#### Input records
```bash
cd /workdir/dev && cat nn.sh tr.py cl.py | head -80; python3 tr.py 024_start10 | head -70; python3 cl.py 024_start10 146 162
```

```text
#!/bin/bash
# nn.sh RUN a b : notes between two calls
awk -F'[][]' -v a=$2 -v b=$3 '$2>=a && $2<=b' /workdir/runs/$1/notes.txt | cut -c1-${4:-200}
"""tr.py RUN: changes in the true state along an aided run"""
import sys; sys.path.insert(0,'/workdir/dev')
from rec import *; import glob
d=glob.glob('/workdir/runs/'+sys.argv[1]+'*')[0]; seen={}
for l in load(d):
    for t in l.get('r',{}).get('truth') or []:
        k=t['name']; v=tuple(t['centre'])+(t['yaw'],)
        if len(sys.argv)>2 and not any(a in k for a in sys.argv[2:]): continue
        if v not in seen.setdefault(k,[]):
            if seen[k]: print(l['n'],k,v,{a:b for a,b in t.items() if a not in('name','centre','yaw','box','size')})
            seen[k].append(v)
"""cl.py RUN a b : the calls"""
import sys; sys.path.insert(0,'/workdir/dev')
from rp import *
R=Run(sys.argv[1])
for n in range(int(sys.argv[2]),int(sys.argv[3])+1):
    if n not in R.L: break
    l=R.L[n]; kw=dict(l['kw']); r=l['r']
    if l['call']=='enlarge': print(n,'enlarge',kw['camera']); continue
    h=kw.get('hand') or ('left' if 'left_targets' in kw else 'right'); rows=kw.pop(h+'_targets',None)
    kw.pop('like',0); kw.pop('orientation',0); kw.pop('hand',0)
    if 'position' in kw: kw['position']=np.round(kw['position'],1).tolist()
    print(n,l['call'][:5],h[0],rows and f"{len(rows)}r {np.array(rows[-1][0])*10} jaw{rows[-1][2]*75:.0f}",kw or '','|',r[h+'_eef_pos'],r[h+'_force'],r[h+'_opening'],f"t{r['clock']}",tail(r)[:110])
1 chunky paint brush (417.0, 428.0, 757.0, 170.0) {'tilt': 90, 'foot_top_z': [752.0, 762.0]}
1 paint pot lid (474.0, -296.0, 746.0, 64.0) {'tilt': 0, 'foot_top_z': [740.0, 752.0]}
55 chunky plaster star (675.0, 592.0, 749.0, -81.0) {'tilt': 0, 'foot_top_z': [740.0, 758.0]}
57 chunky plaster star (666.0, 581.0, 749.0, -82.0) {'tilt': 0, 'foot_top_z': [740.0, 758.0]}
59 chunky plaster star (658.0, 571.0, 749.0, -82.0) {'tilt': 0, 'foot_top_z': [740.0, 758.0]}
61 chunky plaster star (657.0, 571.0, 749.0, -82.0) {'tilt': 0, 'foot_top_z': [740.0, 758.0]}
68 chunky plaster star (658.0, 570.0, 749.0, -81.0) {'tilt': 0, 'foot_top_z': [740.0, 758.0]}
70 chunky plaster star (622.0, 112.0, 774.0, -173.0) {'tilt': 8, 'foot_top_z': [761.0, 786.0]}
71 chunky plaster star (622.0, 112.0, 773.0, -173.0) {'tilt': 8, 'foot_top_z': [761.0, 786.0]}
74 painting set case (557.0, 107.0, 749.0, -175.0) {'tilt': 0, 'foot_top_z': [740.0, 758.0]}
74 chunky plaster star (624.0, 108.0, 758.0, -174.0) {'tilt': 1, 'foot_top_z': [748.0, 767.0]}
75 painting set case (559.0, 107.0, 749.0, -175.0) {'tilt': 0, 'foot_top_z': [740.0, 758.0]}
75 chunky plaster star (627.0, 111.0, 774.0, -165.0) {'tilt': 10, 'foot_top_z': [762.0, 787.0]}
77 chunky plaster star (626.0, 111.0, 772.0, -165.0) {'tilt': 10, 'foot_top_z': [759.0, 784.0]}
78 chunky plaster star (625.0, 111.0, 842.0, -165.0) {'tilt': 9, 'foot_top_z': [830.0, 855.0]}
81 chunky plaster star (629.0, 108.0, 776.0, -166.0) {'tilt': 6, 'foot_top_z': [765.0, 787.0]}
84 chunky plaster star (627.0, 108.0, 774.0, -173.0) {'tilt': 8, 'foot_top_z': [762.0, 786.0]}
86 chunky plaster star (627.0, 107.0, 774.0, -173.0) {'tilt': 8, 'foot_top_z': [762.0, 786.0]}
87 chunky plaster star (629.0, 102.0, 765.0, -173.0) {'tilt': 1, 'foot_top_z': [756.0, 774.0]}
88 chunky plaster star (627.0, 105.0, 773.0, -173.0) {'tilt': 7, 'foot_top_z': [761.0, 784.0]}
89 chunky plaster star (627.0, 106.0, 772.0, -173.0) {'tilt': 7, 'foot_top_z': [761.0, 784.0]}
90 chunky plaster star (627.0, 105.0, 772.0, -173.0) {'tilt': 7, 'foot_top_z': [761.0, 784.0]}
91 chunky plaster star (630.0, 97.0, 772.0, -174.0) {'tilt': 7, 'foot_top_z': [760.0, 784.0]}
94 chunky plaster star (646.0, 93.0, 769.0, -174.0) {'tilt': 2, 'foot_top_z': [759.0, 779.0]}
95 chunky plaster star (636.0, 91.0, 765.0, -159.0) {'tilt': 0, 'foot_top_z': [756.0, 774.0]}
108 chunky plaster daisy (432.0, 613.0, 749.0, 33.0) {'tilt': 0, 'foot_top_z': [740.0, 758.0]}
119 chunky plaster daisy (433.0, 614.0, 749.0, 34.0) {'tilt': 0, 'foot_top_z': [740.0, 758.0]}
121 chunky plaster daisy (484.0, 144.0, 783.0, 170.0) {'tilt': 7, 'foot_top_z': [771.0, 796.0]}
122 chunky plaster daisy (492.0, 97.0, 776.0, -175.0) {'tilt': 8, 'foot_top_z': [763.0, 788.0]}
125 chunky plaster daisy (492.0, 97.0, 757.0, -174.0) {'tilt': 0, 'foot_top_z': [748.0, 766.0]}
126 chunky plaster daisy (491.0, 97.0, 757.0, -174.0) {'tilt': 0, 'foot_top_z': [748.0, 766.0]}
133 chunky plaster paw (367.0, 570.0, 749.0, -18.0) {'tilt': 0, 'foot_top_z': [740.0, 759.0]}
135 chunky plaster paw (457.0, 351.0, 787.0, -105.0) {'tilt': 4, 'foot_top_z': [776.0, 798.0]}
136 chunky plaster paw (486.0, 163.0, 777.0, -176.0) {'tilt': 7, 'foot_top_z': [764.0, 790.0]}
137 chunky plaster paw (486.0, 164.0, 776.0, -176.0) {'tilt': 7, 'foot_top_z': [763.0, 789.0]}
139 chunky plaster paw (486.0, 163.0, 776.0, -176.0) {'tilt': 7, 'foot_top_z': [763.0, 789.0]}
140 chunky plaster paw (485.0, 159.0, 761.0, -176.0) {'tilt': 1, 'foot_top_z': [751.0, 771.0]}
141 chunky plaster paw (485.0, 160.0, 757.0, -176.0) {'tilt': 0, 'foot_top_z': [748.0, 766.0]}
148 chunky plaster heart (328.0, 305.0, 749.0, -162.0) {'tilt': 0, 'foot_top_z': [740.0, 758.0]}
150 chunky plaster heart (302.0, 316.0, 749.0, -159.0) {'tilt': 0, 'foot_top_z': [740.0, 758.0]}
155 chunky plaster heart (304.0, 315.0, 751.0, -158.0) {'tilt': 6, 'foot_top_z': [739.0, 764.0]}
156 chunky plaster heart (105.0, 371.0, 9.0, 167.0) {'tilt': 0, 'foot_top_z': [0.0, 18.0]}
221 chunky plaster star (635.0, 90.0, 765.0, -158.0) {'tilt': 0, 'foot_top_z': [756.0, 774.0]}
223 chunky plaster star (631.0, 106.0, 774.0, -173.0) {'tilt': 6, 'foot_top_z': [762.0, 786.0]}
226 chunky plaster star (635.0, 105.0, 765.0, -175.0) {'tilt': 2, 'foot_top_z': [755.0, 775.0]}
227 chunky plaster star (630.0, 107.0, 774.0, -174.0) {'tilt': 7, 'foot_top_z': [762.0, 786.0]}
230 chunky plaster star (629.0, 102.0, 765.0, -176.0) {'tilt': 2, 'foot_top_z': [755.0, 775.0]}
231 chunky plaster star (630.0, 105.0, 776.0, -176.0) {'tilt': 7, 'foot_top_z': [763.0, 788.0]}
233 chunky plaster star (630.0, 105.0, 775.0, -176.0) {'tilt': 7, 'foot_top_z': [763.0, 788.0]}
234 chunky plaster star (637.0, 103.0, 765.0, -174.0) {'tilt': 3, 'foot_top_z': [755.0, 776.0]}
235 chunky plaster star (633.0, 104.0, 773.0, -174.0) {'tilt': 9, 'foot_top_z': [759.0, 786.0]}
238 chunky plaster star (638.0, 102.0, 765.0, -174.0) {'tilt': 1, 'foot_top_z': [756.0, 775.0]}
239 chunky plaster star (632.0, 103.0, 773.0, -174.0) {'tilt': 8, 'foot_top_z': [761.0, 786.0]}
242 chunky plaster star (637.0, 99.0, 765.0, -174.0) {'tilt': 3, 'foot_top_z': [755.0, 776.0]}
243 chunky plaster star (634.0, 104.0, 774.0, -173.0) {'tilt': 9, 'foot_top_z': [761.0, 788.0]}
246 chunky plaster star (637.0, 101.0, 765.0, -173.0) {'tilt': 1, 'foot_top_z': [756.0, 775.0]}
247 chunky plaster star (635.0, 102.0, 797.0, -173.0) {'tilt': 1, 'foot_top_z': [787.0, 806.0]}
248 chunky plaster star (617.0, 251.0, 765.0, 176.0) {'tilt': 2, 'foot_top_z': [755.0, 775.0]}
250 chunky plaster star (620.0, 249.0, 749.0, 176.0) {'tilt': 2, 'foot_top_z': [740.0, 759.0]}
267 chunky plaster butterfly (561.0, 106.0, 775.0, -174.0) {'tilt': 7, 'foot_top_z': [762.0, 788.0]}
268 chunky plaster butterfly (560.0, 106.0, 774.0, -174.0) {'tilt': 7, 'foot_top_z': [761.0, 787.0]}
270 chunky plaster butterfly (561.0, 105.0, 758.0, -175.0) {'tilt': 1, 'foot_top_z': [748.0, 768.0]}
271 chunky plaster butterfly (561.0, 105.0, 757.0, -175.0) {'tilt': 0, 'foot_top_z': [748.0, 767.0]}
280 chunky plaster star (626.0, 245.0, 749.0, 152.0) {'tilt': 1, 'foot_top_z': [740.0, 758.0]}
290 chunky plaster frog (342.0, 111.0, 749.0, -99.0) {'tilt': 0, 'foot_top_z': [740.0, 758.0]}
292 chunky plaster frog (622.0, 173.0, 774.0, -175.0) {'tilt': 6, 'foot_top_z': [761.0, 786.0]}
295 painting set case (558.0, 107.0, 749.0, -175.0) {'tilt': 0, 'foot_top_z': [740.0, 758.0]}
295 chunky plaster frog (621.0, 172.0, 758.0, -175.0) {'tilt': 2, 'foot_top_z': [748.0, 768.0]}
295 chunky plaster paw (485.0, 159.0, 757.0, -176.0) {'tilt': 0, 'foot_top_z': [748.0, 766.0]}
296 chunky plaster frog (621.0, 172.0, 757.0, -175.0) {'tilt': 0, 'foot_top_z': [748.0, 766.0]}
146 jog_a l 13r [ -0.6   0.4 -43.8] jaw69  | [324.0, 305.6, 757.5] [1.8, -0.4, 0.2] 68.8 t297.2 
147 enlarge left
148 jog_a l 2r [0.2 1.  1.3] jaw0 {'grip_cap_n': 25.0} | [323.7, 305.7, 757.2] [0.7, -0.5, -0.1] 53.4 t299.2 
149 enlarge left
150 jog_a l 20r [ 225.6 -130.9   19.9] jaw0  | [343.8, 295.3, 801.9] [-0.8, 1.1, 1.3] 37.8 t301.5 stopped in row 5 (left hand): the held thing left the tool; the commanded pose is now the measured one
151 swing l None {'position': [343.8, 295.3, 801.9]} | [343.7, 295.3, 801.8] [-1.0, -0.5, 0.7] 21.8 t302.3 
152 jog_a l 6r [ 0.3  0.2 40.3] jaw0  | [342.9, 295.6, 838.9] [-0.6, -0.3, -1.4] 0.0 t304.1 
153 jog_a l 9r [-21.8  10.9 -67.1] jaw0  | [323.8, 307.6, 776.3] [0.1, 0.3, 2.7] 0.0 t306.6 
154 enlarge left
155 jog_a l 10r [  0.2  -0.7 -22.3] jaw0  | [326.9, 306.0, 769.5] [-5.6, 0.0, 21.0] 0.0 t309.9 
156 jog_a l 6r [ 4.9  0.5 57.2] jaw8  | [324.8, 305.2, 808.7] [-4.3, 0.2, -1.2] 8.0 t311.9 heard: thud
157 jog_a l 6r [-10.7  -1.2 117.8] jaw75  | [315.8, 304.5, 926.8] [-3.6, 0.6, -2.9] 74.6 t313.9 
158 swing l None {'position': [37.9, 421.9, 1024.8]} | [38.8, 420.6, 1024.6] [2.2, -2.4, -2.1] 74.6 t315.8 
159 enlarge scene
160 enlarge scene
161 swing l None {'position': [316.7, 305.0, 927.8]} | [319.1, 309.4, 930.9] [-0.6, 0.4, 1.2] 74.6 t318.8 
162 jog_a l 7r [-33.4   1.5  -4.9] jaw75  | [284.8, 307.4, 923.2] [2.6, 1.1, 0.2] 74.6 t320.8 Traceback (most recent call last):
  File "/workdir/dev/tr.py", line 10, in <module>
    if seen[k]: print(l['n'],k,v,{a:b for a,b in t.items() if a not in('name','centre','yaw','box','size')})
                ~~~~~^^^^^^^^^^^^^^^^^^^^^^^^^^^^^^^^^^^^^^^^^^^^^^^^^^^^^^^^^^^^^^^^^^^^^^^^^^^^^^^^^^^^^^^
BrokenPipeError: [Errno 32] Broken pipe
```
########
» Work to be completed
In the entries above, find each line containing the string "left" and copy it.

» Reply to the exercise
    h=kw.get('hand') or ('left' if 'left_targets' in kw else 'right'); rows=kw.pop(h+'_targets',None)
147 enlarge left
149 enlarge left
150 jog_a l 20r [ 225.6 -130.9   19.9] jaw0  | [343.8, 295.3, 801.9] [-0.8, 1.1, 1.3] 37.8 t301.5 stopped in row 5 (left hand): the held thing left the tool; the commanded pose is now the measured one
154 enlarge left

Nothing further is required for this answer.